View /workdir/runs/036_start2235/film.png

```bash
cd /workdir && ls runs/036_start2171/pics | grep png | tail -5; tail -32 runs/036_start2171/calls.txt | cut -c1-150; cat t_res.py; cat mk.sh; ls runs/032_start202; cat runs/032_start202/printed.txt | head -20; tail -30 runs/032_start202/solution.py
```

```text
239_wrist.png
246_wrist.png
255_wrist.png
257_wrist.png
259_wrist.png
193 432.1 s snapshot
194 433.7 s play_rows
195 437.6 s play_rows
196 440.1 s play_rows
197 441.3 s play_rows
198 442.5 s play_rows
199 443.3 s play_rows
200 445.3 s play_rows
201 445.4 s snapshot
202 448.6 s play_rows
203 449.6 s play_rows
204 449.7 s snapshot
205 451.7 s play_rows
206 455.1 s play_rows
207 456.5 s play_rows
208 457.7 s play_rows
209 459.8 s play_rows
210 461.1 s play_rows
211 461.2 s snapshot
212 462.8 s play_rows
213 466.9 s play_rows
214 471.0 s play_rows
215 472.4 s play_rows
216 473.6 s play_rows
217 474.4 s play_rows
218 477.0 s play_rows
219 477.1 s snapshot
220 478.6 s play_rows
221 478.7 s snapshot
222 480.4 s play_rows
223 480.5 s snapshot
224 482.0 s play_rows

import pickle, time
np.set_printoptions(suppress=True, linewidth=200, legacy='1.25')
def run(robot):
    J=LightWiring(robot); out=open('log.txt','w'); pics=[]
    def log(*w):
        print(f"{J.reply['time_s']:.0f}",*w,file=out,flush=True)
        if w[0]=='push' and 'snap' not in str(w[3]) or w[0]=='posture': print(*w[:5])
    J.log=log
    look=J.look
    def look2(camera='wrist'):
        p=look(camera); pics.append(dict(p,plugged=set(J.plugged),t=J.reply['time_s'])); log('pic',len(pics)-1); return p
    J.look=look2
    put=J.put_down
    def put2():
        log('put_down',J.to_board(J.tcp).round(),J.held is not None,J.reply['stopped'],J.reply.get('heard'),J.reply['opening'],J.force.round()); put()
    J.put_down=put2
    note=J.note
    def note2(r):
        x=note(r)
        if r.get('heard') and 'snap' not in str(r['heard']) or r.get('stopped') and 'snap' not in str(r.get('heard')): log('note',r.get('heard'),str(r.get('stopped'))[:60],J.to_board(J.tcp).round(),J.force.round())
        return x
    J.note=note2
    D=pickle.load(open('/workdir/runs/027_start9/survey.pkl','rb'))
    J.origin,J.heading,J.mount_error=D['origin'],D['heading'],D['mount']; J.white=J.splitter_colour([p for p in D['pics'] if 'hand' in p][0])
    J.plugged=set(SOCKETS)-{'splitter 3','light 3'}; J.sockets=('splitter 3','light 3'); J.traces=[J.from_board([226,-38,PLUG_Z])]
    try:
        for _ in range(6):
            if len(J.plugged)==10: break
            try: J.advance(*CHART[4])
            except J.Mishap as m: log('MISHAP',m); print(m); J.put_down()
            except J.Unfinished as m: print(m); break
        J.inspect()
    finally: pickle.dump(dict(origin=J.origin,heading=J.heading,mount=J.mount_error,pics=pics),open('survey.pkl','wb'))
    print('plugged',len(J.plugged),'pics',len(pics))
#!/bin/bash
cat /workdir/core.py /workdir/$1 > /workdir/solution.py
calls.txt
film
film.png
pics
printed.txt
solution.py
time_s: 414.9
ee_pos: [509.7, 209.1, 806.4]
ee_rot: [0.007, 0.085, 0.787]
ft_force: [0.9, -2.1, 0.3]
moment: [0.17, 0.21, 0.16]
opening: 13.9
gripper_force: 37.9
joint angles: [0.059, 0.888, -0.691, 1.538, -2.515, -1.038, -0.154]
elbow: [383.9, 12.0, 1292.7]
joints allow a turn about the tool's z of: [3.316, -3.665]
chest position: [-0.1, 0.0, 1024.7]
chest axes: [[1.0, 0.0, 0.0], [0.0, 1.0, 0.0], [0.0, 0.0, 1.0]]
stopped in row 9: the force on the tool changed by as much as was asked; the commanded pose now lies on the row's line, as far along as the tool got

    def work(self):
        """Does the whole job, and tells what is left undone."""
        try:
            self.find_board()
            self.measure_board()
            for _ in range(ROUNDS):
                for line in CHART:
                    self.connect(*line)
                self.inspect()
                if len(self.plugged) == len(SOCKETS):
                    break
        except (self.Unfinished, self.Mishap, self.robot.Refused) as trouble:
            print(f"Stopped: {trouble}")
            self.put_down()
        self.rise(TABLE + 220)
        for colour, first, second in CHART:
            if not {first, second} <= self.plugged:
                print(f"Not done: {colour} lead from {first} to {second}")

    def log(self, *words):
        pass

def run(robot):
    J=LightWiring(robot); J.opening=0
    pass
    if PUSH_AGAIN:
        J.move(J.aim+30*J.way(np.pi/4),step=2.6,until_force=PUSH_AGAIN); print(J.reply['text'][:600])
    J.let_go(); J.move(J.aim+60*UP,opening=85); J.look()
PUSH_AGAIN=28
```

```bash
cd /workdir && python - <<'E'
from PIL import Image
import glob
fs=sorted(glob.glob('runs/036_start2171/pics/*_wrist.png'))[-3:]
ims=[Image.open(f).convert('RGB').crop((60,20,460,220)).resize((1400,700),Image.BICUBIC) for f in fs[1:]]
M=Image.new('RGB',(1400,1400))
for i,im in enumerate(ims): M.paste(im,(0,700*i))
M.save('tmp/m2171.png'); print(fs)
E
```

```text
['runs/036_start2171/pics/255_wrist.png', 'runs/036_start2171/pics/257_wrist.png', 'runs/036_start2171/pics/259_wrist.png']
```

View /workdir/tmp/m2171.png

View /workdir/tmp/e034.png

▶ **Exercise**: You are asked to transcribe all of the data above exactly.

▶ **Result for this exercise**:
View /workdir/runs/036_start2235/film.png

```bash
cd /workdir && ls runs/036_start2171/pics | grep png | tail -5; tail -32 runs/036_start2171/calls.txt | cut -c1-150; cat t_res.py; cat mk.sh; ls runs/032_start202; cat runs/032_start202/printed.txt | head -20; tail -30 runs/032_start202/solution.py
```

```text
239_wrist.png
246_wrist.png
255_wrist.png
257_wrist.png
259_wrist.png
193 432.1 s snapshot
194 433.7 s play_rows
195 437.6 s play_rows
196 440.1 s play_rows
197 441.3 s play_rows
198 442.5 s play_rows
199 443.3 s play_rows
200 445.3 s play_rows
201 445.4 s snapshot
202 448.6 s play_rows
203 449.6 s play_rows
204 449.7 s snapshot
205 451.7 s play_rows
206 455.1 s play_rows
207 456.5 s play_rows
208 457.7 s play_rows
209 459.8 s play_rows
210 461.1 s play_rows
211 461.2 s snapshot
212 462.8 s play_rows
213 466.9 s play_rows
214 471.0 s play_rows
215 472.4 s play_rows
216 473.6 s play_rows
217 474.4 s play_rows
218 477.0 s play_rows
219 477.1 s snapshot
220 478.6 s play_rows
221 478.7 s snapshot
222 480.4 s play_rows
223 480.5 s snapshot
224 482.0 s play_rows

import pickle, time
np.set_printoptions(suppress=True, linewidth=200, legacy='1.25')
def run(robot):
    J=LightWiring(robot); out=open('log.txt','w'); pics=[]
    def log(*w):
        print(f"{J.reply['time_s']:.0f}",*w,file=out,flush=True)
        if w[0]=='push' and 'snap' not in str(w[3]) or w[0]=='posture': print(*w[:5])
    J.log=log
    look=J.look
    def look2(camera='wrist'):
        p=look(camera); pics.append(dict(p,plugged=set(J.plugged),t=J.reply['time_s'])); log('pic',len(pics)-1); return p
    J.look=look2
    put=J.put_down
    def put2():
        log('put_down',J.to_board(J.tcp).round(),J.held is not None,J.reply['stopped'],J.reply.get('heard'),J.reply['opening'],J.force.round()); put()
    J.put_down=put2
    note=J.note
    def note2(r):
        x=note(r)
        if r.get('heard') and 'snap' not in str(r['heard']) or r.get('stopped') and 'snap' not in str(r.get('heard')): log('note',r.get('heard'),str(r.get('stopped'))[:60],J.to_board(J.tcp).round(),J.force.round())
        return x
    J.note=note2
    D=pickle.load(open('/workdir/runs/027_start9/survey.pkl','rb'))
    J.origin,J.heading,J.mount_error=D['origin'],D['heading'],D['mount']; J.white=J.splitter_colour([p for p in D['pics'] if 'hand' in p][0])
    J.plugged=set(SOCKETS)-{'splitter 3','light 3'}; J.sockets=('splitter 3','light 3'); J.traces=[J.from_board([226,-38,PLUG_Z])]
    try:
        for _ in range(6):
            if len(J.plugged)==10: break
            try: J.advance(*CHART[4])
            except J.Mishap as m: log('MISHAP',m); print(m); J.put_down()
            except J.Unfinished as m: print(m); break
        J.inspect()
    finally: pickle.dump(dict(origin=J.origin,heading=J.heading,mount=J.mount_error,pics=pics),open('survey.pkl','wb'))
    print('plugged',len(J.plugged),'pics',len(pics))
#!/bin/bash
cat /workdir/core.py /workdir/$1 > /workdir/solution.py
calls.txt
film
film.png
pics
printed.txt
solution.py
time_s: 414.9
ee_pos: [509.7, 209.1, 806.4]
ee_rot: [0.007, 0.085, 0.787]
ft_force: [0.9, -2.1, 0.3]
moment: [0.17, 0.21, 0.16]
opening: 13.9
gripper_force: 37.9
joint angles: [0.059, 0.888, -0.691, 1.538, -2.515, -1.038, -0.154]
elbow: [383.9, 12.0, 1292.7]
joints allow a turn about the tool's z of: [3.316, -3.665]
chest position: [-0.1, 0.0, 1024.7]
chest axes: [[1.0, 0.0, 0.0], [0.0, 1.0, 0.0], [0.0, 0.0, 1.0]]
stopped in row 9: the force on the tool changed by as much as was asked; the commanded pose now lies on the row's line, as far along as the tool got

    def work(self):
        """Does the whole job, and tells what is left undone."""
        try:
            self.find_board()
            self.measure_board()
            for _ in range(ROUNDS):
                for line in CHART:
                    self.connect(*line)
                self.inspect()
                if len(self.plugged) == len(SOCKETS):
                    break
        except (self.Unfinished, self.Mishap, self.robot.Refused) as trouble:
            print(f"Stopped: {trouble}")
            self.put_down()
        self.rise(TABLE + 220)
        for colour, first, second in CHART:
            if not {first, second} <= self.plugged:
                print(f"Not done: {colour} lead from {first} to {second}")

    def log(self, *words):
        pass

def run(robot):
    J=LightWiring(robot); J.opening=0
    pass
    if PUSH_AGAIN:
        J.move(J.aim+30*J.way(np.pi/4),step=2.6,until_force=PUSH_AGAIN); print(J.reply['text'][:600])
    J.let_go(); J.move(J.aim+60*UP,opening=85); J.look()
PUSH_AGAIN=28
```

```bash
cd /workdir && python - <<'E'
from PIL import Image
import glob
fs=sorted(glob.glob('runs/036_start2171/pics/*_wrist.png'))[-3:]
ims=[Image.open(f).convert('RGB').crop((60,20,460,220)).resize((1400,700),Image.BICUBIC) for f in fs[1:]]
M=Image.new('RGB',(1400,1400))
for i,im in enumerate(ims): M.paste(im,(0,700*i))
M.save('tmp/m2171.png'); print(fs)
E
```

```text
['runs/036_start2171/pics/255_wrist.png', 'runs/036_start2171/pics/257_wrist.png', 'runs/036_start2171/pics/259_wrist.png']
```

View /workdir/tmp/m2171.png

View /workdir/tmp/e034.png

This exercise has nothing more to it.